U.K. Culture Secretary Talks Fox-Sky Deal Review, Online Safety

Credit: Getty / Dan Kitwood
Karen Bradley

Karen Bradley answers questions from the British parliament's Digital, Culture Media and Sport Committee.

U.K. culture secretary Karen Bradley on Wednesday discussed in a British parliamentary committee her recent decision to refer 21st Century Fox's proposed deal to take full control of pay TV giant Sky for an in-depth review on two grounds.

The review by the Competition and Markets Authority will focus on the Sky deal's effect on media plurality and issues of commitment to the U.K. broadcasting standards.

The CMA has 24 weeks to investigate the deal and provide Bradley with advice.

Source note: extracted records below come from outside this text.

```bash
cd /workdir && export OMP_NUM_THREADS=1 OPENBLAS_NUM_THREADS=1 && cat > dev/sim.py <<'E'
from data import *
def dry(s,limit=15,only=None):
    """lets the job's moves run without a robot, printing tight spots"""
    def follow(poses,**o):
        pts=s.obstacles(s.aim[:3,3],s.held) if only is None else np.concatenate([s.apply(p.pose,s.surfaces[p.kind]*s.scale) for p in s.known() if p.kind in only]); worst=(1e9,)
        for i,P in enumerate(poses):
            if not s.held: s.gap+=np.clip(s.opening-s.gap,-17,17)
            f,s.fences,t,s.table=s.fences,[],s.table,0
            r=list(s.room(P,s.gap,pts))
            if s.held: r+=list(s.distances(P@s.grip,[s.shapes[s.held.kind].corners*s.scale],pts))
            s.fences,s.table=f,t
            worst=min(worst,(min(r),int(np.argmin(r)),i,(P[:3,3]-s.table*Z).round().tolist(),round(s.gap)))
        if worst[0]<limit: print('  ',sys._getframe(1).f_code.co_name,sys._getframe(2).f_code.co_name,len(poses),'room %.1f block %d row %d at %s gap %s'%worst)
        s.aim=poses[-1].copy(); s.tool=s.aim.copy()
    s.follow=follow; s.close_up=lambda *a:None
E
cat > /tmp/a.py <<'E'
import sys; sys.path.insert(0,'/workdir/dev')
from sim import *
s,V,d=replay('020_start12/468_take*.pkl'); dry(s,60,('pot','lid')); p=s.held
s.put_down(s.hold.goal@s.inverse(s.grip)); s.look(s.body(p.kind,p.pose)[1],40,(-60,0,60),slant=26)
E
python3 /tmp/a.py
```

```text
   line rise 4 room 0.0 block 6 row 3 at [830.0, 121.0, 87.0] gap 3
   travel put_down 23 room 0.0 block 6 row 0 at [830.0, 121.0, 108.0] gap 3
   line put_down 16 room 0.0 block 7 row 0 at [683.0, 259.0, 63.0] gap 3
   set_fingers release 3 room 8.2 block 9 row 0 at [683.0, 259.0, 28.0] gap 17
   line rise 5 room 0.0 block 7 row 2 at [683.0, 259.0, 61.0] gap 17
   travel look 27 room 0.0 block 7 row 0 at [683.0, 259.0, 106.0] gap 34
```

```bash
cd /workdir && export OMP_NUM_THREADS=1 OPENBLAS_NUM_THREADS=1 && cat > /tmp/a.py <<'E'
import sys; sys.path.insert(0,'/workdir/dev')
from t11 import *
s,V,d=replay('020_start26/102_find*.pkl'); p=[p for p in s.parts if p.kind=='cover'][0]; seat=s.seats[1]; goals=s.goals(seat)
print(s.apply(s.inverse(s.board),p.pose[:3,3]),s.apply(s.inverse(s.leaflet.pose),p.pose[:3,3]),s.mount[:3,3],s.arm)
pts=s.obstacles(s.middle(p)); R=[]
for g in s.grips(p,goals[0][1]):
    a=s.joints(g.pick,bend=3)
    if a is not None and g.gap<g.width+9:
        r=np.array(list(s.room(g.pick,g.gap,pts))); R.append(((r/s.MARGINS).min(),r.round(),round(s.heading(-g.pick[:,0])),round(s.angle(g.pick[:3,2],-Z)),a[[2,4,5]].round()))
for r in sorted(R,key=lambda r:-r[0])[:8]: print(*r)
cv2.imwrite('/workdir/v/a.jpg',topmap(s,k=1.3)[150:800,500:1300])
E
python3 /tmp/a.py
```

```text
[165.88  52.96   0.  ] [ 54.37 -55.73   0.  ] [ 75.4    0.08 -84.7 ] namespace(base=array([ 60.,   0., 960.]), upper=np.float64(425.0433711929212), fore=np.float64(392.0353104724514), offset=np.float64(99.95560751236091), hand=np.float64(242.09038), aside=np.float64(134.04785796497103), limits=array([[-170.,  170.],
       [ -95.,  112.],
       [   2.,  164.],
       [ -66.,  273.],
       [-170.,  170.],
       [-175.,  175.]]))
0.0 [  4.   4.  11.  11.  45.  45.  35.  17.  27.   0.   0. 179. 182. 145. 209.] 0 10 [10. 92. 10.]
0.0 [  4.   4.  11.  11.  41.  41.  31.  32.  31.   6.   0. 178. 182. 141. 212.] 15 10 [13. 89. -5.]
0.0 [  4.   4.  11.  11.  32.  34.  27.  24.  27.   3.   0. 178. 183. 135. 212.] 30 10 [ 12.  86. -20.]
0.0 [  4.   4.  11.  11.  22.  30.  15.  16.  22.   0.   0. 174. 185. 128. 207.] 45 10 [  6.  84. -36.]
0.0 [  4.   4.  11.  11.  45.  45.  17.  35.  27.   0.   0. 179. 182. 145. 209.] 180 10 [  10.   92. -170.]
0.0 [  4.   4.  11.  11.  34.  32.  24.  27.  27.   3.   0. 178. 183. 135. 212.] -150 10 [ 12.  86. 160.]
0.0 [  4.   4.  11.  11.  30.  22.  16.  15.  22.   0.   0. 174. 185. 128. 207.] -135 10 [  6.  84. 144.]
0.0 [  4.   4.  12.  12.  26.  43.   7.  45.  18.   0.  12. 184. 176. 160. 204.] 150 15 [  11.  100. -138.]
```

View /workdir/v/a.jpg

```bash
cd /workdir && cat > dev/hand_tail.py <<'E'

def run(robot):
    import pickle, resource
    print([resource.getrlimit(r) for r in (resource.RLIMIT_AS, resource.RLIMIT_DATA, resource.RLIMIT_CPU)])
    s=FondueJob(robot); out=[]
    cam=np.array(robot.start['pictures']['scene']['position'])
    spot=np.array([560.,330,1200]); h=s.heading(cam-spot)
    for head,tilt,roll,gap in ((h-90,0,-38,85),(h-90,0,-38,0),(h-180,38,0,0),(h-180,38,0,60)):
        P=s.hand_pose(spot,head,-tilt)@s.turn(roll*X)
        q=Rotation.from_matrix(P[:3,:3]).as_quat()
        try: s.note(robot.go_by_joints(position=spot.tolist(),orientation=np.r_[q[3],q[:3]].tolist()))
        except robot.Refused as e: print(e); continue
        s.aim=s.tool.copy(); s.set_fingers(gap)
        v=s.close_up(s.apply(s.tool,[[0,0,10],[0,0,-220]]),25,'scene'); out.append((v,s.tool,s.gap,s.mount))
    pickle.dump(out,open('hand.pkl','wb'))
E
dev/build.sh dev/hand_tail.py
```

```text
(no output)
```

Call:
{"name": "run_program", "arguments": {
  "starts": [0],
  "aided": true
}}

She must then come to a final decision on whether or not the merger can proceed, including possible conditions or remedies.

Asked in a public session in the Digital, Culture Media and Sport Committee about the next steps in the process, she said the CMA will go through its review and submit its findings to her after 24 weeks. She will then make the final decision on whether to greenlight the deal "based on their recommendations and the evidence before me," "not based on any personal emotions or feelings."

She said she will have to keep public interests in mind, as well as the fact that there are two companies that say they want to combine for "good commercial reasons."

Why didn't she accept concessions offered by Fox earlier in the process? "I didn't accept [them], because they were behavioral, not structural," and she felt they weren’t sufficient, she said.

Bradley had earlier this summer said she was planning to ask for a review of media plurality concerns only, but she changed her mind amid latest developments and added consultation with U.K. media regulator Ofcom, which had argued that a review on broadcasting standards grounds was not necessary. 

Asked why she had changed her mind, Bradley on Wednesday told the committee she felt "more scrutiny" was warranted in case she needs to one day defend her decision in a court of law.

Asked how fast she expects to come to a decision once she gets the CMA report, she said her goal was to decide in "sufficiently quick order."

The committee also questioned Bradley about the U.K. government's announced consultation on a green paper on "The Internet Safety Strategy," designed to "ensure Britain is the safest place in the world to be online." The battle against fake news, online bullying, Internet predators, harassment and more are expected to be topics in the consultation. The strategy discussion focuses on such issues as "the responsibilities of companies to their users, the use of technical solutions to prevent online harms and government’s role in supporting users."

Bradley said she wasn't happy with the status quo and didn't rule out new laws, but stressed the government wanted to "harness all the benefits" of the Internet, while also protecting people and intellectual property rights. "We need to get the balance right" between a "free, vibrant Internet" and protections for consumers and IP holders. 

Asked if Internet companies should be redefined in Britain from pure conduits to publishers, Bradley said, "I’m not sure the publisher definition would work" as that could do away with parts of what makes the Internet thrive. Given that social media provides "much more freedom to express yourself," she said, "we have to be really careful" as the publisher definition “could impact on freedom of speech, civil liberties.”

The committee was also scheduled to ask Bradley, later in the day, questions about the potential impact of Brexit on the creative industries, press regulation and the future implementation of recommendations from the Leveson inquiry on media ethics and phone hacking.